Toxic combustion products
Lithium-ion battery fires produce a different and more hazardous gas mix than hydrocarbon fires. Battery combustion products include:
- Hydrogen fluoride (HF): Highly toxic; produced from the fluorinated electrolyte. HF is corrosive to the respiratory tract, eyes, and skin, and is immediately dangerous to life at very low concentrations. SCBA is mandatory at all EV battery fires.
- Carbon monoxide (CO): At concentrations higher than typical gasoline fires due to incomplete combustion of the organic electrolyte
- Volatile organic compounds (VOCs): From the burning electrolyte and polymer separator
- Hydrogen gas: Combustible; produced during certain failure modes and can accumulate in enclosed spaces
- Carbon dioxide and other decomposition gases: Some battery formulations release CO2 as a cell venting product
SCBA is mandatory at all EV battery fires, including small and apparently contained fires. Even a single burning cell produces sufficient HF to be immediately dangerous. Do not approach an EV battery fire without full structural PPE and SCBA. Bystanders and unprotected responders must be kept at minimum 100 feet upwind from any burning EV.
Thermal Runaway: Why EV Fires Are So Difficult
Thermal runaway is the most dangerous characteristic of lithium-ion battery fires. It is a chain reaction failure mode where:
- One cell overheats due to damage, overcharge, short circuit, or external fire exposure
- The failing cell vents and ignites, producing heat that raises the temperature of adjacent cells
- Adjacent cells reach their thermal runaway threshold and begin failing in sequence
- The cascade spreads through the module, then through the pack, in a self-sustaining chain reaction
Once thermal runaway begins in a pack, it cannot be stopped by external suppression — only contained and cooled. The reaction continues until all affected cells have failed. This can take hours. An EV fire that appears extinguished may re-ignite hours or days later as additional cells reach runaway temperature.
Re-ignition timeline
Re-ignition is not a theoretical concern — it has caused significant property damage and firefighter injuries at incidents that appeared to be extinguished. Documented re-ignition timelines range from 20 minutes to more than 24 hours after apparent suppression. EVs that have been in fires must be treated as potential re-ignition hazards for a minimum of 24–48 hours.
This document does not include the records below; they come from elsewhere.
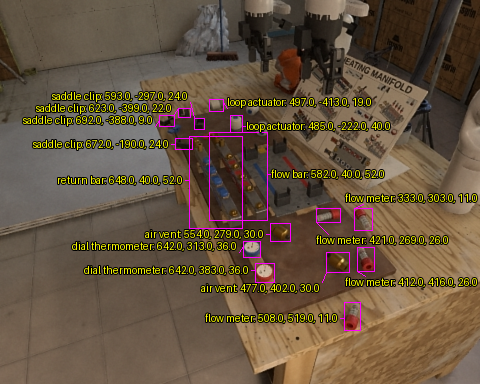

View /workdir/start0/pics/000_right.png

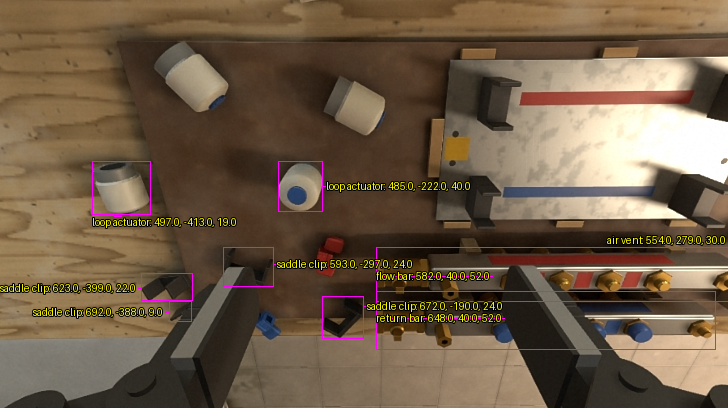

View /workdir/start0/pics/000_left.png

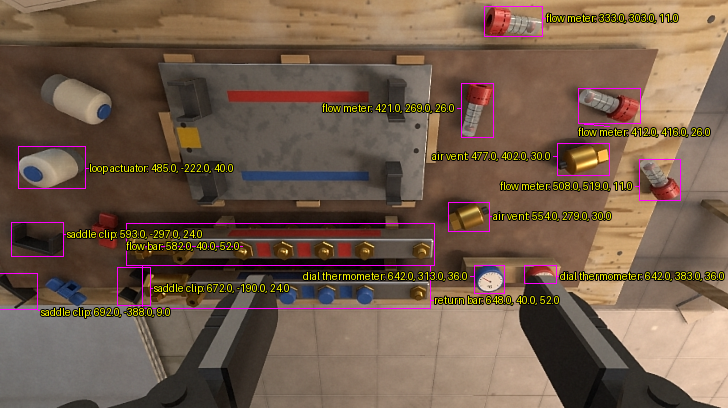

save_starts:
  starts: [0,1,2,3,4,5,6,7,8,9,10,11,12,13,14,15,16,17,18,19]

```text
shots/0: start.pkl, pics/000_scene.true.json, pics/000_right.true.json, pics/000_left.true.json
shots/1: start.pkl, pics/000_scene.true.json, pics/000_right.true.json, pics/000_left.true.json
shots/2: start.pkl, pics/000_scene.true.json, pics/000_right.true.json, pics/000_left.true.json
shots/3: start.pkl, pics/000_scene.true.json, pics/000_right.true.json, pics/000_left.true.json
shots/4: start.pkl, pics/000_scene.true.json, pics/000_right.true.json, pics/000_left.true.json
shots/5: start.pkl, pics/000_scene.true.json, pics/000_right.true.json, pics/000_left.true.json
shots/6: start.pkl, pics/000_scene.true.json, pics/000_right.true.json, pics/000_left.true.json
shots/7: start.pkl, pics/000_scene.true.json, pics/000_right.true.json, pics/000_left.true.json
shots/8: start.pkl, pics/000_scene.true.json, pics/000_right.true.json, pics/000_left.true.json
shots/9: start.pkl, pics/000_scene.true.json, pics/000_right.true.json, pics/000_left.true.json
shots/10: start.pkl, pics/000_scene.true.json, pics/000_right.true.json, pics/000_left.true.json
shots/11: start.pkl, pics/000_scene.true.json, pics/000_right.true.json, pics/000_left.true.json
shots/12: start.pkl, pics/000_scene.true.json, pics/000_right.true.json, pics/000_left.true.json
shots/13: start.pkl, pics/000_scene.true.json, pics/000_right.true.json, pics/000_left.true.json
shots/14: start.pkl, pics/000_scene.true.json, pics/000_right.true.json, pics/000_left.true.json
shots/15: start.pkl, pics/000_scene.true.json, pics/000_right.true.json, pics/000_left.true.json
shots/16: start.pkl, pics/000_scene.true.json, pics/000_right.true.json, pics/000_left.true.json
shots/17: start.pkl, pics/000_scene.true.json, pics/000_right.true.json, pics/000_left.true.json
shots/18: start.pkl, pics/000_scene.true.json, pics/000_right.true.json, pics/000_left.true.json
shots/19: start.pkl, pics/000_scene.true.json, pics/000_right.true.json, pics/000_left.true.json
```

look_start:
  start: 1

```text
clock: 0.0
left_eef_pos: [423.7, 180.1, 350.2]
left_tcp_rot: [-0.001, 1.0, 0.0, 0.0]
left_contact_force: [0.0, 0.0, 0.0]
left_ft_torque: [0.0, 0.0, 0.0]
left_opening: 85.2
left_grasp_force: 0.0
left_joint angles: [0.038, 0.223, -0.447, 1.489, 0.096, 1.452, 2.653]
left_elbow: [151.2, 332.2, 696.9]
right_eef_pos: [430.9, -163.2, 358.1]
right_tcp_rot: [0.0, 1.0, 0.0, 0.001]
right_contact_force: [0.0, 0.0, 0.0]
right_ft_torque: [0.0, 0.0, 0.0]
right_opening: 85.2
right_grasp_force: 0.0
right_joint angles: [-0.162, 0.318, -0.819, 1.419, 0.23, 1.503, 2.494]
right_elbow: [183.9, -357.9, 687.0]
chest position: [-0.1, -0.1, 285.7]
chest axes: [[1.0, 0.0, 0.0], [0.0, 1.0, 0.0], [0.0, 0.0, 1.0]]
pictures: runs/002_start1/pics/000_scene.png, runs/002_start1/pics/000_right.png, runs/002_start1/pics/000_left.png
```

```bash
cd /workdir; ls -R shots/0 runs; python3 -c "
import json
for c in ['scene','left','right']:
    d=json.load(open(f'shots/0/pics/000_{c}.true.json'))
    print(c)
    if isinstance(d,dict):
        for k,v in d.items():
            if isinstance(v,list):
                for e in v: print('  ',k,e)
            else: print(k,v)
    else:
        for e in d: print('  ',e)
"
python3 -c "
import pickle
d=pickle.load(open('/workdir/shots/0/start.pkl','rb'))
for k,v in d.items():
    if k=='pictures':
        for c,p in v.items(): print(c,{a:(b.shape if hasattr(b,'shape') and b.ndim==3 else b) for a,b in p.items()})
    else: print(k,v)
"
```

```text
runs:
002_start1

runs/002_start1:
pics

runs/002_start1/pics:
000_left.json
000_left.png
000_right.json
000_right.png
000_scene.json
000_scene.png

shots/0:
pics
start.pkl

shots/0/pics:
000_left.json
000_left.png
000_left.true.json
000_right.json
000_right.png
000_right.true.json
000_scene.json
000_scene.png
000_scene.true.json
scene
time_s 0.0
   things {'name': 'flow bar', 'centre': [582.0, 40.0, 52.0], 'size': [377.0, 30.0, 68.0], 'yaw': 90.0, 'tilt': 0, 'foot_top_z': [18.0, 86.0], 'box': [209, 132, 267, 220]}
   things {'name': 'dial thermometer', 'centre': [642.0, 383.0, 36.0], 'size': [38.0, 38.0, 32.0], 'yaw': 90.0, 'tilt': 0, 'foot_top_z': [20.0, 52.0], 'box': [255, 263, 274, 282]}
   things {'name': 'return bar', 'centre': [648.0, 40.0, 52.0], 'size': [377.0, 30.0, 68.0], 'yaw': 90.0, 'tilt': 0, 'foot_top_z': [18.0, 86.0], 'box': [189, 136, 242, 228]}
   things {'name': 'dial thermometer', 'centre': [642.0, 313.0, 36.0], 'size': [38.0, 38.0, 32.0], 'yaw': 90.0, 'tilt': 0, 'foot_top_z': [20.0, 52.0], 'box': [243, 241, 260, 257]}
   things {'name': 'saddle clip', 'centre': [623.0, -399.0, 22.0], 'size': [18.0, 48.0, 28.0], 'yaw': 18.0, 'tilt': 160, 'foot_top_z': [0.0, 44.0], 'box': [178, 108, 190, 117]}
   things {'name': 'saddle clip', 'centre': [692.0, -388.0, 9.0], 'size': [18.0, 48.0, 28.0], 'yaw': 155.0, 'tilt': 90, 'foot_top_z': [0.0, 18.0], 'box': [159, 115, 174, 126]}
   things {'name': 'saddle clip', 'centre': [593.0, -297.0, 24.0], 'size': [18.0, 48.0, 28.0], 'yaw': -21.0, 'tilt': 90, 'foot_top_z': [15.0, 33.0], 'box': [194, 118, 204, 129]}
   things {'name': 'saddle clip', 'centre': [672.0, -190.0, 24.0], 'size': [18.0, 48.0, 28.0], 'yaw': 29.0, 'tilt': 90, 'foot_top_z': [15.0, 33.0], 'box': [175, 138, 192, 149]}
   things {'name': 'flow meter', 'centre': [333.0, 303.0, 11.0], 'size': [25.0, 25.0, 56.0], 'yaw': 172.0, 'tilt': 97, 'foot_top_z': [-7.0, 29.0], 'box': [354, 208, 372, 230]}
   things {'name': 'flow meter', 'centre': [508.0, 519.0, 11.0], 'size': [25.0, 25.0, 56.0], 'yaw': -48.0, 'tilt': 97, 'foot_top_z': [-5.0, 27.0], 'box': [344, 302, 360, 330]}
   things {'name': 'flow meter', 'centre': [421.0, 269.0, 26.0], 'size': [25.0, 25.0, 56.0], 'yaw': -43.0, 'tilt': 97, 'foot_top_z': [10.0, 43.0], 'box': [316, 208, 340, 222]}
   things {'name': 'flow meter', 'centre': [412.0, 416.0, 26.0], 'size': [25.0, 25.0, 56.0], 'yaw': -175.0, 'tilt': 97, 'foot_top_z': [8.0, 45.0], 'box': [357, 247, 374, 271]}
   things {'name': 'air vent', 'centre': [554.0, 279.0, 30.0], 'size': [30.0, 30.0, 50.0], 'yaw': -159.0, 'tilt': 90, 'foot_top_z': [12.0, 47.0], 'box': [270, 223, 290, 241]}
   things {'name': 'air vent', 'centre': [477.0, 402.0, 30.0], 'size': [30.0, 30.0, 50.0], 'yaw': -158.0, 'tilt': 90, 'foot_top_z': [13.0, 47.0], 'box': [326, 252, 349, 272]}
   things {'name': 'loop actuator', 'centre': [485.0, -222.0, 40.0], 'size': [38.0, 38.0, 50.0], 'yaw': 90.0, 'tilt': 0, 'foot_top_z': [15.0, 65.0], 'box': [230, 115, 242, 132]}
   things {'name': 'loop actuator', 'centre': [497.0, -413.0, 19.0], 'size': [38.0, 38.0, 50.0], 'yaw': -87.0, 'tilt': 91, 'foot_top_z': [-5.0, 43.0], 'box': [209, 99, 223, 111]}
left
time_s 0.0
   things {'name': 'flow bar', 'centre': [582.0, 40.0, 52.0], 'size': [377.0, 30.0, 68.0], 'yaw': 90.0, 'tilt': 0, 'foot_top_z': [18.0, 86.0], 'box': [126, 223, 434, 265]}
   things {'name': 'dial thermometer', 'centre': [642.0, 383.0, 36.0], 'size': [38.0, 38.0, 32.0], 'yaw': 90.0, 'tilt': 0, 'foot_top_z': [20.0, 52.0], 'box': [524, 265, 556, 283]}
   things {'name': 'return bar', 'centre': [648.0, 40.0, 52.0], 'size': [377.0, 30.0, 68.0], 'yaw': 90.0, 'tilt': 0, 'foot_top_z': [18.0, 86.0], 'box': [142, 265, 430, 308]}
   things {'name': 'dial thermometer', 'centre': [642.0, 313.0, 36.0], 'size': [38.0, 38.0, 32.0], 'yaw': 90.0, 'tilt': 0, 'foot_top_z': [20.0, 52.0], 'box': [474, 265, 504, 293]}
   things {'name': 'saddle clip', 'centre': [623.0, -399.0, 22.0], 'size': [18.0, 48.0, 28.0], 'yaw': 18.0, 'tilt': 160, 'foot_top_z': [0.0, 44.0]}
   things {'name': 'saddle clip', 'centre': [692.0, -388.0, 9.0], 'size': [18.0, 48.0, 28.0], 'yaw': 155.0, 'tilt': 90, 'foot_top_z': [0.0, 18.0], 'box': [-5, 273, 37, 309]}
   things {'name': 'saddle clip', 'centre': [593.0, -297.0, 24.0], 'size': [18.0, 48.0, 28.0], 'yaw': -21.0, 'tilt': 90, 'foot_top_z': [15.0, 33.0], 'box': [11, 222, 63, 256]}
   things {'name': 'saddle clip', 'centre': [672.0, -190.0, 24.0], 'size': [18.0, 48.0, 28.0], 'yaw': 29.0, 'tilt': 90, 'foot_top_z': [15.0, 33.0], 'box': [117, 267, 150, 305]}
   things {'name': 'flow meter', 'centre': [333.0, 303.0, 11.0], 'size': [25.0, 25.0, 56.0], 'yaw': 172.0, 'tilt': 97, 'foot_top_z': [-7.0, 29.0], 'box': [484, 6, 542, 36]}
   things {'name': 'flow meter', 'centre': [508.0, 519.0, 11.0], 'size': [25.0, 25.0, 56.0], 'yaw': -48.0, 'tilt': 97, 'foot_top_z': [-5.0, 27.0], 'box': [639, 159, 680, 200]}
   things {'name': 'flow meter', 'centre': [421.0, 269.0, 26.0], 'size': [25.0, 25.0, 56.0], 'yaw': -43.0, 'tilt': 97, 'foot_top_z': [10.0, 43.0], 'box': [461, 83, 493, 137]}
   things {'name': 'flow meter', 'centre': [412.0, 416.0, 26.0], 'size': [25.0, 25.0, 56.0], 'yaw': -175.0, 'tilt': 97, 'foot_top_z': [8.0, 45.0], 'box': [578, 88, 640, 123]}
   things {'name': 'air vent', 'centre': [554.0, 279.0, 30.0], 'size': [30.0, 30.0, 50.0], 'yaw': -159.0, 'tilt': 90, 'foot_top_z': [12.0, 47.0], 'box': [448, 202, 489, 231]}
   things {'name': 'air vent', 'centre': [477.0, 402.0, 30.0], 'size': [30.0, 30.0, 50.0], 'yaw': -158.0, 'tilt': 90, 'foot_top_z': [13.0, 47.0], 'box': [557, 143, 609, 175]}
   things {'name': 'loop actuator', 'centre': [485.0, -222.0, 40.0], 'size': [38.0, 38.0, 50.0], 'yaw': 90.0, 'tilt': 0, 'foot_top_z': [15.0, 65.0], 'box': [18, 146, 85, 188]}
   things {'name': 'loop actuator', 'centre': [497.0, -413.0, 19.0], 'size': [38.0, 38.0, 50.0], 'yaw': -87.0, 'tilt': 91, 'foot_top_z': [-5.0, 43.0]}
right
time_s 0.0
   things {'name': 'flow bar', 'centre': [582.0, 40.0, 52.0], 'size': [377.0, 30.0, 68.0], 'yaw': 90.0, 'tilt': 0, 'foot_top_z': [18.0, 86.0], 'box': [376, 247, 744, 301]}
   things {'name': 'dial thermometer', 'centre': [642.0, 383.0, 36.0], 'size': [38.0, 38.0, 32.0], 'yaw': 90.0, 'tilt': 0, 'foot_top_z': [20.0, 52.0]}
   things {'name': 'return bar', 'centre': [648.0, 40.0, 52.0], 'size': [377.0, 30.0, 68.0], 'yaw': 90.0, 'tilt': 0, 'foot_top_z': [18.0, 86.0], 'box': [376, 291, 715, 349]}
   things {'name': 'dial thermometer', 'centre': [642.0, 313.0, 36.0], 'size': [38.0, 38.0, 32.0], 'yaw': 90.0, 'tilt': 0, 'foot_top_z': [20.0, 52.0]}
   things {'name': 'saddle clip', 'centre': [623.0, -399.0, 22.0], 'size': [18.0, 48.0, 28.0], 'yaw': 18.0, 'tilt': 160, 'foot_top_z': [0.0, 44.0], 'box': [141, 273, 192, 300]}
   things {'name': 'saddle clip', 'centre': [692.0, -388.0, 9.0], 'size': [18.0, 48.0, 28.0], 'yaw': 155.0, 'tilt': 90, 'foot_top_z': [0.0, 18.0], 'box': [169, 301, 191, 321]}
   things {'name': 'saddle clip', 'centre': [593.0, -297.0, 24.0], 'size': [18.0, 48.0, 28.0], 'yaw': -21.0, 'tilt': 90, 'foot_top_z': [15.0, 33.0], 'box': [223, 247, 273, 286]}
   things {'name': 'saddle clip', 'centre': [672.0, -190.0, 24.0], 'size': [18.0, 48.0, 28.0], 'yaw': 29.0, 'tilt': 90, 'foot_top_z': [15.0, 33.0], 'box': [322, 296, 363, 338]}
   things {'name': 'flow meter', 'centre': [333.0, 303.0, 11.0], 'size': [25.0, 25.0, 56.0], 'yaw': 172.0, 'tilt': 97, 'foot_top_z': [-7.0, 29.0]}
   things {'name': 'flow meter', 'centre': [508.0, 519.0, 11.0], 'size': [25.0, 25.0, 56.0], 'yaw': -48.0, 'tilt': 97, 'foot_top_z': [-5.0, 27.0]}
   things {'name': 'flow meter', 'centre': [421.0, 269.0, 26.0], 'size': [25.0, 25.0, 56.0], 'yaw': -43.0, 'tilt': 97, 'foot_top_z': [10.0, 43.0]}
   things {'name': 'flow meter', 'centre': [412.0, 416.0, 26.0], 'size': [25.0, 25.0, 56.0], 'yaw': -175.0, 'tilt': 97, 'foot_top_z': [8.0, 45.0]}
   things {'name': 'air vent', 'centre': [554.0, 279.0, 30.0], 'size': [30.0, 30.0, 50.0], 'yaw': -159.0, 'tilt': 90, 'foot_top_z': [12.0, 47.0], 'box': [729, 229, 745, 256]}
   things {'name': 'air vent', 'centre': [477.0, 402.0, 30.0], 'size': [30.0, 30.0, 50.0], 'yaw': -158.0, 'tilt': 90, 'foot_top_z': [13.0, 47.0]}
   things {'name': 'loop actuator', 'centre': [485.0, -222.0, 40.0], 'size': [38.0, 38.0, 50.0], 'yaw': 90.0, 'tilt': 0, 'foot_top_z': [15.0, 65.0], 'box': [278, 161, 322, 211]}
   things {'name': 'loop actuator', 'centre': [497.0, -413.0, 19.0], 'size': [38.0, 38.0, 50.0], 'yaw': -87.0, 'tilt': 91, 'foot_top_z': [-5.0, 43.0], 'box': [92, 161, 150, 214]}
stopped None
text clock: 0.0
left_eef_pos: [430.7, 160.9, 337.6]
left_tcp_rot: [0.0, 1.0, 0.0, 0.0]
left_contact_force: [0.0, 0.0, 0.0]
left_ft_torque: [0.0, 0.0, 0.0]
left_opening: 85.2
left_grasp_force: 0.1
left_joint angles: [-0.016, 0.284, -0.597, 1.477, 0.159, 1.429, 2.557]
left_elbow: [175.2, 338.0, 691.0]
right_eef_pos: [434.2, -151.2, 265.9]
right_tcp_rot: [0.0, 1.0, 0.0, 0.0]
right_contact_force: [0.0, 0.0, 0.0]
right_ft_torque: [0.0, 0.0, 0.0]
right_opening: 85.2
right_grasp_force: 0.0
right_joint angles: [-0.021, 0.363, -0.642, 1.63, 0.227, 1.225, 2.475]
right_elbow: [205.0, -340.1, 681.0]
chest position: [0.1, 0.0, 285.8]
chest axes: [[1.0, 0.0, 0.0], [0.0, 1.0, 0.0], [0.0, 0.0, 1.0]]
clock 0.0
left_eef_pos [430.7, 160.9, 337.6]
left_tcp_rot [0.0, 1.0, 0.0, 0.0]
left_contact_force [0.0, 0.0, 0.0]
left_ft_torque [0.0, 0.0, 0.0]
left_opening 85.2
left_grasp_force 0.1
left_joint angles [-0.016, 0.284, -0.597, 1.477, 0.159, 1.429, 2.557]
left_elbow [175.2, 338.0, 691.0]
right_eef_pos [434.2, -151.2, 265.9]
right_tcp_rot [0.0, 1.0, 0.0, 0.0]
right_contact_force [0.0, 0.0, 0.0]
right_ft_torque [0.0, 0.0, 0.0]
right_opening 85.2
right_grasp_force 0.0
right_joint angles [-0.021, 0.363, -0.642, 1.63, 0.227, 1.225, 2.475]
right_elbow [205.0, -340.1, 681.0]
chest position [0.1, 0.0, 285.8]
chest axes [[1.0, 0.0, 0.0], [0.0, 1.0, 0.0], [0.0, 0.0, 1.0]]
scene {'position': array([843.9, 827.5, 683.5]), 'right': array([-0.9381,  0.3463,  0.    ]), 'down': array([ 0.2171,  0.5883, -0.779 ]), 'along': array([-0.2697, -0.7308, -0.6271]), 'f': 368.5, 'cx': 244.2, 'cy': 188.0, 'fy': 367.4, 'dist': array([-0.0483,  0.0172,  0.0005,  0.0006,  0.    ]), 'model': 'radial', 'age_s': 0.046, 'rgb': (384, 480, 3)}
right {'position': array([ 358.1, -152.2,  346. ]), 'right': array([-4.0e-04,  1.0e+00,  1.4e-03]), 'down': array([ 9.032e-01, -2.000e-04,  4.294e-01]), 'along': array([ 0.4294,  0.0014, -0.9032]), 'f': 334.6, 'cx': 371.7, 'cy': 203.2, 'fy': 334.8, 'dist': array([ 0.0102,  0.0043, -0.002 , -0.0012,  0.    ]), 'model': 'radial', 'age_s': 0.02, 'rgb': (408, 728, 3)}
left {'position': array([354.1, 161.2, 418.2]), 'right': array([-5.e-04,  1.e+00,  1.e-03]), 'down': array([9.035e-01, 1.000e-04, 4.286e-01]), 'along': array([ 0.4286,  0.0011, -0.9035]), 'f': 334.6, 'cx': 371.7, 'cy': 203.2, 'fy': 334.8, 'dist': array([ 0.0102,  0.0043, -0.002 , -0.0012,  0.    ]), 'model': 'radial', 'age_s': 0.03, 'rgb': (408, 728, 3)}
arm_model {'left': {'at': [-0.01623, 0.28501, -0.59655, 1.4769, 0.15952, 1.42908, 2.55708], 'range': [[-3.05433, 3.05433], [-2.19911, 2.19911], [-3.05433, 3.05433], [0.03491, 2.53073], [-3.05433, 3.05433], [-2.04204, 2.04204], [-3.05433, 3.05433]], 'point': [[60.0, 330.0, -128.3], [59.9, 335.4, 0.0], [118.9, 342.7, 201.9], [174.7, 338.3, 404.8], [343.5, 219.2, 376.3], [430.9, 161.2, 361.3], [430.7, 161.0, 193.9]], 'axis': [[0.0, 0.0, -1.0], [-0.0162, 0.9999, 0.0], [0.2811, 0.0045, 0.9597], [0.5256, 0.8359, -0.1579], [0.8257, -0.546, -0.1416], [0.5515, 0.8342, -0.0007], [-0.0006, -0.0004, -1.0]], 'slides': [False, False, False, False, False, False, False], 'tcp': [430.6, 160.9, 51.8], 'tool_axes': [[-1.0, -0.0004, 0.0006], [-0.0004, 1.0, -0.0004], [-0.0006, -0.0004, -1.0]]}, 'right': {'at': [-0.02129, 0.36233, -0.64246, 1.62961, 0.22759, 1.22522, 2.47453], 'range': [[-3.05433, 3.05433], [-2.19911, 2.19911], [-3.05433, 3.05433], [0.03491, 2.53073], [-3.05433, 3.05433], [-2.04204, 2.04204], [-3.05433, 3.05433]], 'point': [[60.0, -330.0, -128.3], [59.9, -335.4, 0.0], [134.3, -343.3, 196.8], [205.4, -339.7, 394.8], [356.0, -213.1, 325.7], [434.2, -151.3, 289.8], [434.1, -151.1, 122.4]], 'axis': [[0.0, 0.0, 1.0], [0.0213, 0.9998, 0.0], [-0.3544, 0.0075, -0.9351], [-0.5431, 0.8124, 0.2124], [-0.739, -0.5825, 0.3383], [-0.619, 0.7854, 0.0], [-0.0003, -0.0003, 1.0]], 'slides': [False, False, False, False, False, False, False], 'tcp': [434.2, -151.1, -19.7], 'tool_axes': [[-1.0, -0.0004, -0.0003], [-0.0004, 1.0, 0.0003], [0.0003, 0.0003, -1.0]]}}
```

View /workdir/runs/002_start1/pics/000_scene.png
Suppression Tactics for EV Fires
The goal of EV battery fire suppression is cooling the pack to stop the thermal runaway cascade — not extinguishing flames in the conventional sense. Current best-practice suppression approaches:
Large volume water application
Water is currently the most effective and available suppression agent for EV battery fires. Water applied to the pack absorbs heat and can slow or halt the thermal runaway cascade if applied early and in sufficient volume. However, getting water to the burning cells inside the pack enclosure is the core challenge.
Water application methods in order of effectiveness:
- Direct pack immersion: Most effective but requires the vehicle to be moved to a containment pit or container filled with water. FDNY and several large departments have developed immersion containers for this purpose. Complete immersion stops the fire and prevents re-ignition.
- Underbody application through pack vents: Water aimed at the pack vents, drain holes, or damaged areas of the pack enclosure reaches internal cells more effectively than surface application. Requires getting a stream under the vehicle.
- Surface cooling: Water applied to the exterior surface of the pack reduces the rate of heat spread and may prevent additional cells from reaching runaway temperature, but does not suppress burning cells inside the pack.
Foam application
Foam is effective for suppressing fires in EV cabin and tire areas but provides minimal additional benefit for battery pack fires over water alone. Foam does not penetrate pack enclosures. Apply foam to burning cabin or exterior surfaces as needed while water is applied to the pack area.